Al Estado le quedaba demasiado lejos la casa de María para hacerse un rato,
ir y ayudarla. Eso sí, fue rápido e eficiente para meterla presa. Ahí sí
estuvo la policía. Y el fiscal de la causa, Federico Rodríguez, que asegura
que “María Ovando le arrancó el derecho a la vida” a la nena. El Estado –la
justicia, la policía, el poder político, el ministerio público, los
gobernadores, los presidentes, el hospital, el registro civil, la
secretaría de turismo y el ministerio de desarrollo de Misiones- le
arrancaron el derecho a la vida a María, a la madre de María, a sus hijos y
a decenas de miles de Marías y parientes numerosos que han nacido y muerto
tiznados de tierra roja. Nadie los sentó ante un Tribunal que les diga
asesinos y los amenace con veinte años de cárcel.

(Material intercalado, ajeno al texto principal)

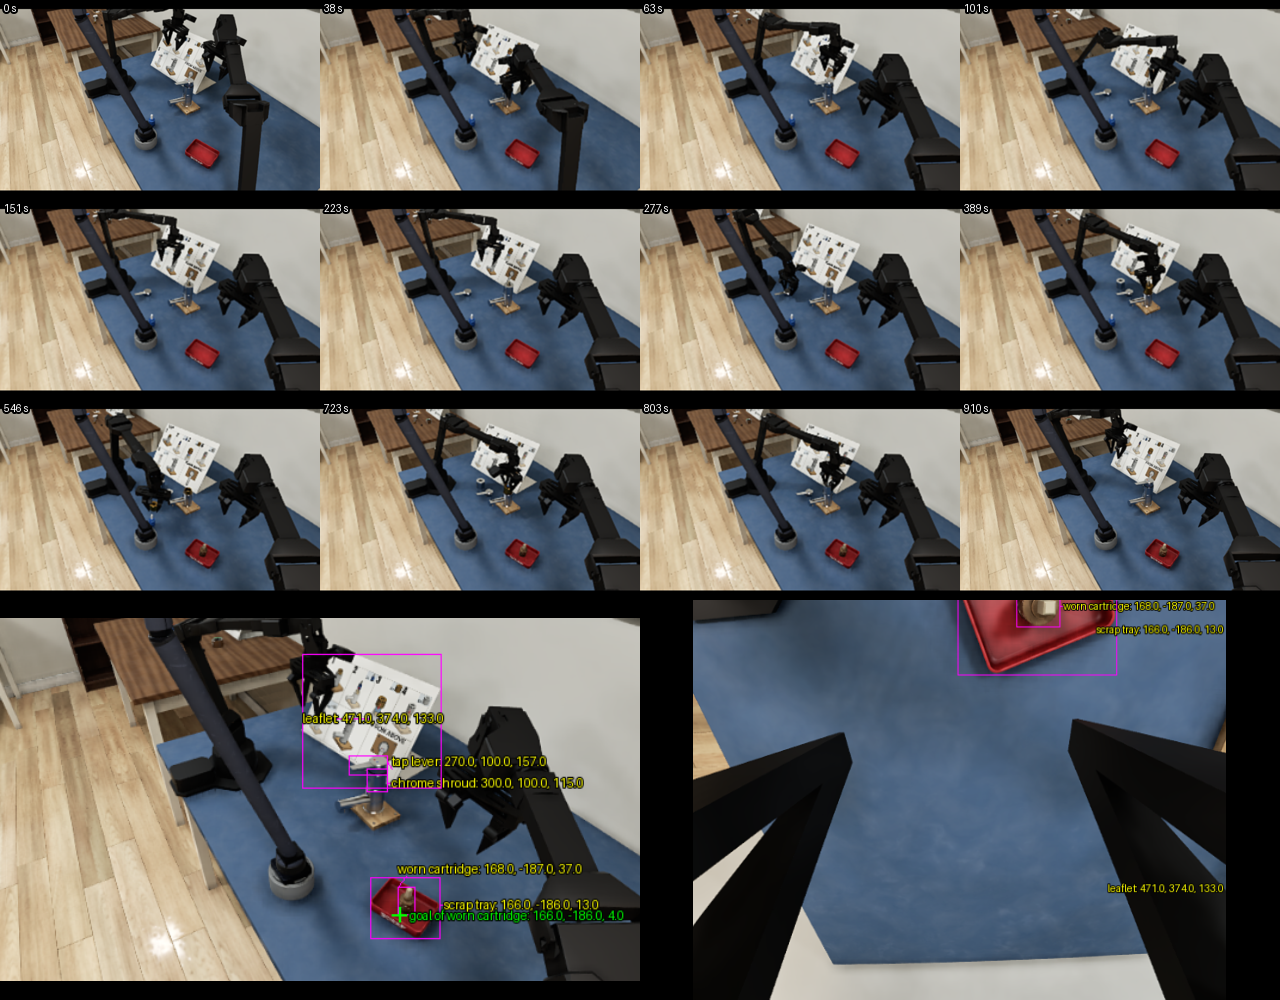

El fiscal prefiere tomar una historia individual, descontextualizarla,
descarnarla y centrarla en María. Determinar que era una mala madre, que no
alimentaba a sus hijos, que no los llevaba al hospital y que es ella -y
sólo ella- la culpable de todos los males del mundo, desde el pecado
original en adelante. El abogado defensor respira hondo y aclara. “Más allá
de los errores que pudo haber cometido María con respecto de sus hijos, el
tema central no es ella, el tema central es ver en qué condiciones se vive
en Misiones la pobreza estructural, y ese es un tema que hay que abordarlo
y no pasa por un proceso Penal”.
Por ejemplo, María no cobraba la Asignación (¿Universal?) por ninguno de
sus doce hijos. No existían los niños. Sin documentos, viviendo apenas por
fuera de un caserío de El Dorado, primero en una casa de lona y después en
una de madera con chapas, no fueron visibles para nadie. No existían para
el Estado. Hasta que el Estado criminalizó a la madre.
Y de reprente aparecieron todos en un espejo vergonzante donde la Justicia
viene a desplegar su Código absurdo para condenar el abandono. A un
abandono doblemente agravado. Cuatro veces agravado: por ser el Estado. Por
ser doce niños sin AUH. Por ser mujer (su compañero huyó con las
pertenencias de la familia y nadie lo persiguió). Por ser pobre.